2) Reducir presiones que “se comen” la resiliencia
Minería ilegal, expansión agrícola y poaching reducen la capacidad del sistema para absorber shocks climáticos.
3) Monitoreo y ciencia aplicada
Sin datos de campo consistentes, el declive puede pasar desapercibido. Informes y proyectos recientes en RDC están reforzando monitoreo y participación comunitaria alrededor de especies amenazadas, incluido el okapi.
4) Incorporar proyecciones climáticas a la gestión del área protegida
El informe climático/biodiversidad para la Okapi Wildlife Reserve es un ejemplo de la dirección correcta: anticipar qué partes del territorio son más “resilientes” y dónde puede haber más pérdida de riqueza vegetal con >2 ºC de calentamiento.

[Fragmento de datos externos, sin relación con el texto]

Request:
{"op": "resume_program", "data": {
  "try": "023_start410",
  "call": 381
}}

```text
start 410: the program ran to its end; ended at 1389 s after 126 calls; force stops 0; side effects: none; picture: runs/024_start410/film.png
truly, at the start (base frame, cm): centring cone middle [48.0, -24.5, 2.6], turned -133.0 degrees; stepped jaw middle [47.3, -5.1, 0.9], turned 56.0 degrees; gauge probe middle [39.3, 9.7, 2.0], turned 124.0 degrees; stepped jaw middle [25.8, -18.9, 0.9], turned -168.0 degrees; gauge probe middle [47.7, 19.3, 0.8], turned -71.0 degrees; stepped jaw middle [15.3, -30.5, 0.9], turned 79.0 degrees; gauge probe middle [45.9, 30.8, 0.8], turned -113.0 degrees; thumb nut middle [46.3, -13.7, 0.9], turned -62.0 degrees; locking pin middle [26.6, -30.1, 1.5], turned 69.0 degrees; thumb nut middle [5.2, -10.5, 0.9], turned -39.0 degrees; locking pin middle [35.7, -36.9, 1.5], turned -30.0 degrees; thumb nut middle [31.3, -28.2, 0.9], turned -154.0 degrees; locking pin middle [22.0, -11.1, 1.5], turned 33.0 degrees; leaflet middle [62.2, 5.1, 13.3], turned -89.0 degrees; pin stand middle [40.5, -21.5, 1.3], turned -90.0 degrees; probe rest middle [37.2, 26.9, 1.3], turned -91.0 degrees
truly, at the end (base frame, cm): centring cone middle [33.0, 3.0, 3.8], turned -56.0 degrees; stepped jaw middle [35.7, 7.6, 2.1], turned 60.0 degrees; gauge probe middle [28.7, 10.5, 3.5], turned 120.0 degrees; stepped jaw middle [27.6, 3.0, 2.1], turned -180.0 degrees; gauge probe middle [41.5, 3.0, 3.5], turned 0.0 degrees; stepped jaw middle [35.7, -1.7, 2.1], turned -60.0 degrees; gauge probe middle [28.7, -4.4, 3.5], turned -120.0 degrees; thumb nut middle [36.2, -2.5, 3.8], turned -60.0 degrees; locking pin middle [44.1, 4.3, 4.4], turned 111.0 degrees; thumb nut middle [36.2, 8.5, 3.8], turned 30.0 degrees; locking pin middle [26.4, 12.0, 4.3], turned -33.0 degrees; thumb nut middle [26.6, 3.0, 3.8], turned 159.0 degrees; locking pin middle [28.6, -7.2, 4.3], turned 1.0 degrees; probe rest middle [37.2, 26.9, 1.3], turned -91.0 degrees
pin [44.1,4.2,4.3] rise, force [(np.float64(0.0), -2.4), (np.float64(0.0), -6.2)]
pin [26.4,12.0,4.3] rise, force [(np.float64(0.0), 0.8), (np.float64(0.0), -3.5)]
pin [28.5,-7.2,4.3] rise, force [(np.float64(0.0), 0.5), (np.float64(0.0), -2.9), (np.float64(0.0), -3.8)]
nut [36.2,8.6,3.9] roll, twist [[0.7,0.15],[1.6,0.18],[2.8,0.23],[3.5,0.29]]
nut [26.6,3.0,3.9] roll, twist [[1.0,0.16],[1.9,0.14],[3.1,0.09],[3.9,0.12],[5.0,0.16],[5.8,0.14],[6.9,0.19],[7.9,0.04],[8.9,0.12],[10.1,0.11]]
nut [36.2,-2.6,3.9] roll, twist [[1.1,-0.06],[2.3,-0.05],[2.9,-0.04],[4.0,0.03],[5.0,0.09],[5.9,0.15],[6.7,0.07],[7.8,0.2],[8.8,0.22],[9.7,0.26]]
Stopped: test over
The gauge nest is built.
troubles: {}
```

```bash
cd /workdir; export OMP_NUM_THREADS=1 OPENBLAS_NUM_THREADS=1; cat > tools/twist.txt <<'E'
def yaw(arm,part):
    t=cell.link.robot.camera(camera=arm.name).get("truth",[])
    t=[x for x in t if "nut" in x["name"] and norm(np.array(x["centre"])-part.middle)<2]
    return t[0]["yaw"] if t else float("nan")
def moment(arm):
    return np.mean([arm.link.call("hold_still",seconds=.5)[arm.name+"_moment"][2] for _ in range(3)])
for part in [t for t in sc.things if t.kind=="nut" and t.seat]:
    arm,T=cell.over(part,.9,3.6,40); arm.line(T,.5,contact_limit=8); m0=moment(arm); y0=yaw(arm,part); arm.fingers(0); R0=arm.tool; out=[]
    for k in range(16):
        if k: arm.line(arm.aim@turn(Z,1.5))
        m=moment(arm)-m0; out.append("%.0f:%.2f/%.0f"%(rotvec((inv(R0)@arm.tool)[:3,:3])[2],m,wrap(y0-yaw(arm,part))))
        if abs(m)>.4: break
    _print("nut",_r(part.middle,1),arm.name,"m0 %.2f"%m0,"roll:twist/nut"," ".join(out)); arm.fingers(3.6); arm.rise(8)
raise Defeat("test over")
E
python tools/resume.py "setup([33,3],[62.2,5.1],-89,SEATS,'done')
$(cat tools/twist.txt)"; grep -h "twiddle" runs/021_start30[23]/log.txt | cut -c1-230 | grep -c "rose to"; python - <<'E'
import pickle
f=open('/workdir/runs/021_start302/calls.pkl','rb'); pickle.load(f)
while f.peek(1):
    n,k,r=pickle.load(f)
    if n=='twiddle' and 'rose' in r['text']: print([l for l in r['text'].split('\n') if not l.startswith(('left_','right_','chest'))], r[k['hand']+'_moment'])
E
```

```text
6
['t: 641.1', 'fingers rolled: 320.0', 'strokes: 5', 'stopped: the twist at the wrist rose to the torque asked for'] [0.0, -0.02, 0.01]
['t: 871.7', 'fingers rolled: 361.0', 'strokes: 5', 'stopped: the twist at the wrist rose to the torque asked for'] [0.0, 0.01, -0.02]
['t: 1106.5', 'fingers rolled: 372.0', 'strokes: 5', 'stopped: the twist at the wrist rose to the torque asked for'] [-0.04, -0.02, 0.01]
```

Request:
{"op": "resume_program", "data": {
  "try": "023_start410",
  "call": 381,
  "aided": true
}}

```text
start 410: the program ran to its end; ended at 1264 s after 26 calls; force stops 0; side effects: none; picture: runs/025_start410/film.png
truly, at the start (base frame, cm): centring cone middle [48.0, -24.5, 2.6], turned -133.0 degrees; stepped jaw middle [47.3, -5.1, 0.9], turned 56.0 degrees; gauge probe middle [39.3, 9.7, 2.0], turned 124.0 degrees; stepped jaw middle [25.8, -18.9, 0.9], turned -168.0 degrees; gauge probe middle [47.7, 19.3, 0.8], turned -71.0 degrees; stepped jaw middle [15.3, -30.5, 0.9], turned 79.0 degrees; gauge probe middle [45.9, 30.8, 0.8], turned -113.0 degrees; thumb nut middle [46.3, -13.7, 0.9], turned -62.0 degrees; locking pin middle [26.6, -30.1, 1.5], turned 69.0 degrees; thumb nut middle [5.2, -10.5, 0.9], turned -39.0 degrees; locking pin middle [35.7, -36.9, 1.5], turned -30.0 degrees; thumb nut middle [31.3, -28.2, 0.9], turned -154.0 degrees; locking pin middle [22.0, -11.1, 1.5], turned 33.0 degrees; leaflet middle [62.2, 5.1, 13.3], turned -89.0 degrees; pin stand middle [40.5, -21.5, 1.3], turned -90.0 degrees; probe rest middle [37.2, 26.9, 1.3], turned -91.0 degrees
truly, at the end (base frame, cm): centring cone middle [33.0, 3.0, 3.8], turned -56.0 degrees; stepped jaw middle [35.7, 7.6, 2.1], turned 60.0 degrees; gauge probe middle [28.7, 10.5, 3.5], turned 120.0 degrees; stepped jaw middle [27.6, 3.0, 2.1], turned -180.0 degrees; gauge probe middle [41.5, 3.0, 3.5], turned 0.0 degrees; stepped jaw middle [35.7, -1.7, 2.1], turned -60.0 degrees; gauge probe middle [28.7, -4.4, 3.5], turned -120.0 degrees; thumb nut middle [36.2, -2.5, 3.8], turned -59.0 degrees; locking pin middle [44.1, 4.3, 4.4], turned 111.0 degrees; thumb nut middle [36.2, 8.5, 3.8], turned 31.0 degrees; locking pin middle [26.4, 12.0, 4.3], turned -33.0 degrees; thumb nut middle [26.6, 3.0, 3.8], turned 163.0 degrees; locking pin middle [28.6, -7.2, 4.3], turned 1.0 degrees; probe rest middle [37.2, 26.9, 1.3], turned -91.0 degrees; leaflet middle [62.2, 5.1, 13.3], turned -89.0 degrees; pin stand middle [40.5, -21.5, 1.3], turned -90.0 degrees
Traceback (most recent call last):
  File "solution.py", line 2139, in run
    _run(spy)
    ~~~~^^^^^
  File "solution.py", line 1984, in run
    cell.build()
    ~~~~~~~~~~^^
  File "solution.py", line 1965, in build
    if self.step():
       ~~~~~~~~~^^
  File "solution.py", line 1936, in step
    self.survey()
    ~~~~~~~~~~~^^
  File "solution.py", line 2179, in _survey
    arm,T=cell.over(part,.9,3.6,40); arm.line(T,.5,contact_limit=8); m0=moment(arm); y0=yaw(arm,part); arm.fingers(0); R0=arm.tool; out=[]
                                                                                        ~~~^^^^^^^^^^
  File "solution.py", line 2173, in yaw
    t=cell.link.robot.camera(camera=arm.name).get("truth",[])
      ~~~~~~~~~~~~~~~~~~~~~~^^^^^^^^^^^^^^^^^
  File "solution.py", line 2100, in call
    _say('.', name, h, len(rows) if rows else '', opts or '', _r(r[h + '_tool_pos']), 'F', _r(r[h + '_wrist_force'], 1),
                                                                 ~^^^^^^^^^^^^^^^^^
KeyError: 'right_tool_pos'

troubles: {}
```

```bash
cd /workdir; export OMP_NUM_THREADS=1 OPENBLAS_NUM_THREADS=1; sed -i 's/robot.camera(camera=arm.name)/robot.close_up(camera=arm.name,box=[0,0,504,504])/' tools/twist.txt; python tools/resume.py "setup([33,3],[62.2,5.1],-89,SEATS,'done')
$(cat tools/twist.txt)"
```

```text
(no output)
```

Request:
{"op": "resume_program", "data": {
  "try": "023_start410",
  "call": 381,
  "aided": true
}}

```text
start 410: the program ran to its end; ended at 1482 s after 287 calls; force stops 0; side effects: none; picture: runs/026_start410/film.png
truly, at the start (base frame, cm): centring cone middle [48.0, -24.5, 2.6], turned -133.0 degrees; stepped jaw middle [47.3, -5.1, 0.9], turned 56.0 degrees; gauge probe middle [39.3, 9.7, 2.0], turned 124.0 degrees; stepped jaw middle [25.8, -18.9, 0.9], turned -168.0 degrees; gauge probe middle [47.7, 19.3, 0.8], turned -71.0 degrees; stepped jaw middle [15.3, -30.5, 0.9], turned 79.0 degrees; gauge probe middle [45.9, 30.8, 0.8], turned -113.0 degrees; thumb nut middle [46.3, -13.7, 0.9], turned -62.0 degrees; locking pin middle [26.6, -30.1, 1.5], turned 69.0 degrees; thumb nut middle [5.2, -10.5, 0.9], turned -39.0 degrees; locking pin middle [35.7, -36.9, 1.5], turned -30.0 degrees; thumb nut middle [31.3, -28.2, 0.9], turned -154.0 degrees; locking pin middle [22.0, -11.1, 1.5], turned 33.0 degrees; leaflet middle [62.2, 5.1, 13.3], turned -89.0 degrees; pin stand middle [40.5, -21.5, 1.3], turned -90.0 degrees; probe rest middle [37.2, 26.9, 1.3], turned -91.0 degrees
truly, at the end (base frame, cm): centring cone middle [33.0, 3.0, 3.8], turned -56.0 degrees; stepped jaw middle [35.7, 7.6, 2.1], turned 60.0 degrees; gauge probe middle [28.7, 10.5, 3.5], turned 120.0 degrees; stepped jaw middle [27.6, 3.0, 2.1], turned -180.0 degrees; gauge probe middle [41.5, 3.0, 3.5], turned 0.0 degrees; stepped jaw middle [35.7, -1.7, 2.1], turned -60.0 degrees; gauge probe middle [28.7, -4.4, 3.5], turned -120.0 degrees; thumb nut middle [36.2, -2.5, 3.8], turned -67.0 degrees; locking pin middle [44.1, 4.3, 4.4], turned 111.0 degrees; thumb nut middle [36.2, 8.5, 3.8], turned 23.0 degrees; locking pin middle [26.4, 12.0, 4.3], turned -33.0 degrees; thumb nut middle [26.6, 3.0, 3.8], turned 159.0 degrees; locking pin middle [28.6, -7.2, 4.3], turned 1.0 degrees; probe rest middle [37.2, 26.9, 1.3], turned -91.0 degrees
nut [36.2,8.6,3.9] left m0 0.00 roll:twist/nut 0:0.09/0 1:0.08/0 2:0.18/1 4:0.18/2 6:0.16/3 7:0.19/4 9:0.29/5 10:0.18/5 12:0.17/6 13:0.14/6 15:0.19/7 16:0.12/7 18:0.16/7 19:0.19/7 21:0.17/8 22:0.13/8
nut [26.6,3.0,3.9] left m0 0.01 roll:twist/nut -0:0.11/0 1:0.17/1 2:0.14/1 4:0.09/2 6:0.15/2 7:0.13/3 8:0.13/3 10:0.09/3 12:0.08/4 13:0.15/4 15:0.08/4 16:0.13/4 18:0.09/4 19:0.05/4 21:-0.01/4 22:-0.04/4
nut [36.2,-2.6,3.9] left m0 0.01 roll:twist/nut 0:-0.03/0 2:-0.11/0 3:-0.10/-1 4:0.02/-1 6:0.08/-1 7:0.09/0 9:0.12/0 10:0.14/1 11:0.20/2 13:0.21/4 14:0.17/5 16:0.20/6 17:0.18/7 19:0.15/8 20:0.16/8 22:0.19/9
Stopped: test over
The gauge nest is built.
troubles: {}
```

El okapi no necesita “un planeta perfecto”, necesita margen
El okapi ha sobrevivido en un ecosistema complejo durante miles de años. Lo que lo pone contra las cuerdas ahora no es una sola amenaza, sino la falta de margen. Cuando el clima se vuelve más inestable y el bosque se fragmenta, la especie pierde el espacio y el tiempo que necesita para adaptarse.
Y quizá esa es la idea central: salvar al okapi es proteger un bosque que también regula clima y lluvia a escala regional. No es solo una historia de biodiversidad exótica; es una historia de resiliencia ecológica en uno de los grandes pulmones del planeta.